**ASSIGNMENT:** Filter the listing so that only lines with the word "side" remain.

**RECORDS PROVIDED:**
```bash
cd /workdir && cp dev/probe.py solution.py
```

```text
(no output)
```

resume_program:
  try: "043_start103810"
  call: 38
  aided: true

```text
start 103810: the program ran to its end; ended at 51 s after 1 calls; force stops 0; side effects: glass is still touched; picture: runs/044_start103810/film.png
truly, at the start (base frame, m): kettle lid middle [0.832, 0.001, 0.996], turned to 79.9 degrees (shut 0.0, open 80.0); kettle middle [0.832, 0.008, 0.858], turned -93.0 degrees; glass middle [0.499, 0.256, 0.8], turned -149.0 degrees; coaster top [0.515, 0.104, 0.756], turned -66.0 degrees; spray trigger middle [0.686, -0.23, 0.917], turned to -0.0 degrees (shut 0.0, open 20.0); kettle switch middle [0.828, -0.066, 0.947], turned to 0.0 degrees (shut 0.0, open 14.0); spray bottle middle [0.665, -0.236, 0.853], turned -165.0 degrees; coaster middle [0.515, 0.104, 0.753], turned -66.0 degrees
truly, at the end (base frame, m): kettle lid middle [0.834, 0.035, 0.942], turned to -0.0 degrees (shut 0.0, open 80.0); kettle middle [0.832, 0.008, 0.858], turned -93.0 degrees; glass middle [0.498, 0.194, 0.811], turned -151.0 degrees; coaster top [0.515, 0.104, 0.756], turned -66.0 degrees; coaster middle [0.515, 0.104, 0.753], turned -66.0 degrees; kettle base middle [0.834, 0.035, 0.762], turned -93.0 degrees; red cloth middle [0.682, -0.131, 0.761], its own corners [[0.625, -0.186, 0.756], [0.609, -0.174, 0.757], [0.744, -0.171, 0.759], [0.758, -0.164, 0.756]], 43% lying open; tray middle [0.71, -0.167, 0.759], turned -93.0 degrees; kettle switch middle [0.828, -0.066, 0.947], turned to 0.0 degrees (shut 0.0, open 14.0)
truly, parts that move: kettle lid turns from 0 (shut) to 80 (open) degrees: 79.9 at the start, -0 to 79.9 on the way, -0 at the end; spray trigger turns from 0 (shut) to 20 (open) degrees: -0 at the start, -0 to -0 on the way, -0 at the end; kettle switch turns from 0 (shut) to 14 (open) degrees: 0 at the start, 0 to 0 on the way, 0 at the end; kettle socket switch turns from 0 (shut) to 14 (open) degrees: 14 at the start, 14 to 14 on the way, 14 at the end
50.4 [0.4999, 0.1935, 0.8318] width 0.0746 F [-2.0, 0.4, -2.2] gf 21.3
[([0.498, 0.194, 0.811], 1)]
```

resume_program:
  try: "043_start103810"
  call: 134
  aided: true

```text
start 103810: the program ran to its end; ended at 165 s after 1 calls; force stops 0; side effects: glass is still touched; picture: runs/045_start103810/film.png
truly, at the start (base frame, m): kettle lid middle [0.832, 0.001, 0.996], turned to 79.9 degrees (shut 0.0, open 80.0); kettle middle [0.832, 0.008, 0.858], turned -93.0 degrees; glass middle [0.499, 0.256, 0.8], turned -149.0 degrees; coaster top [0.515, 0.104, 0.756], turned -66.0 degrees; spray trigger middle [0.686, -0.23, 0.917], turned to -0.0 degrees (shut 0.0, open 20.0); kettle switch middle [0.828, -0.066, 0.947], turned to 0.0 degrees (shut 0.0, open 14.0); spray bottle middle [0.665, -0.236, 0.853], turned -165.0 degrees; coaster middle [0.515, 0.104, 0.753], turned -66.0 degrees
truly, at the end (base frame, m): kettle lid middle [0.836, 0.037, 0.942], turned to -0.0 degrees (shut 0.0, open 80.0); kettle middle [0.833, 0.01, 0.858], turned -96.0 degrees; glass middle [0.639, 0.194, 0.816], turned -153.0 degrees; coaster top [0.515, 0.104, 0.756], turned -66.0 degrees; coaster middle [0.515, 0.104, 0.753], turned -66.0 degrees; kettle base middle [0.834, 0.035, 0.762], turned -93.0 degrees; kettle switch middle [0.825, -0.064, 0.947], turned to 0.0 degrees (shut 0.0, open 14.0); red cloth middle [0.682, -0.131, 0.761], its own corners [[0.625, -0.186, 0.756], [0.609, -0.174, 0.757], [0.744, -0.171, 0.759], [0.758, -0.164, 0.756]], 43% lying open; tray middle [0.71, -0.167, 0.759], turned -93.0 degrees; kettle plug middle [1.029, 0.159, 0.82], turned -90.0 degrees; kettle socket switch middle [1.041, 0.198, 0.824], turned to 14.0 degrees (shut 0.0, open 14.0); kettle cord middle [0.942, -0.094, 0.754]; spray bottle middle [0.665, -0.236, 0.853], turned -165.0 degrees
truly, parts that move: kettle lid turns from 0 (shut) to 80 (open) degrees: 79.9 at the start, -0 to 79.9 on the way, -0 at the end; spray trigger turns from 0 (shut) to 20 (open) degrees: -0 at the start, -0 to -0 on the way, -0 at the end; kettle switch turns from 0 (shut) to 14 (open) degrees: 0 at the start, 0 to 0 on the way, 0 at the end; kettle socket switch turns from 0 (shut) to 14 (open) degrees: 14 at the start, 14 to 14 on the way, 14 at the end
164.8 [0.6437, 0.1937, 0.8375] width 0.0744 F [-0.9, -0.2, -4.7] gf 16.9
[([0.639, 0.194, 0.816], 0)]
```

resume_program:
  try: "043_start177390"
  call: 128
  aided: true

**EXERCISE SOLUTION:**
start 103810: the program ran to its end; ended at 51 s after 1 calls; force stops 0; side effects: glass is still touched; picture: runs/044_start103810/film.png
start 103810: the program ran to its end; ended at 165 s after 1 calls; force stops 0; side effects: glass is still touched; picture: runs/045_start103810/film.png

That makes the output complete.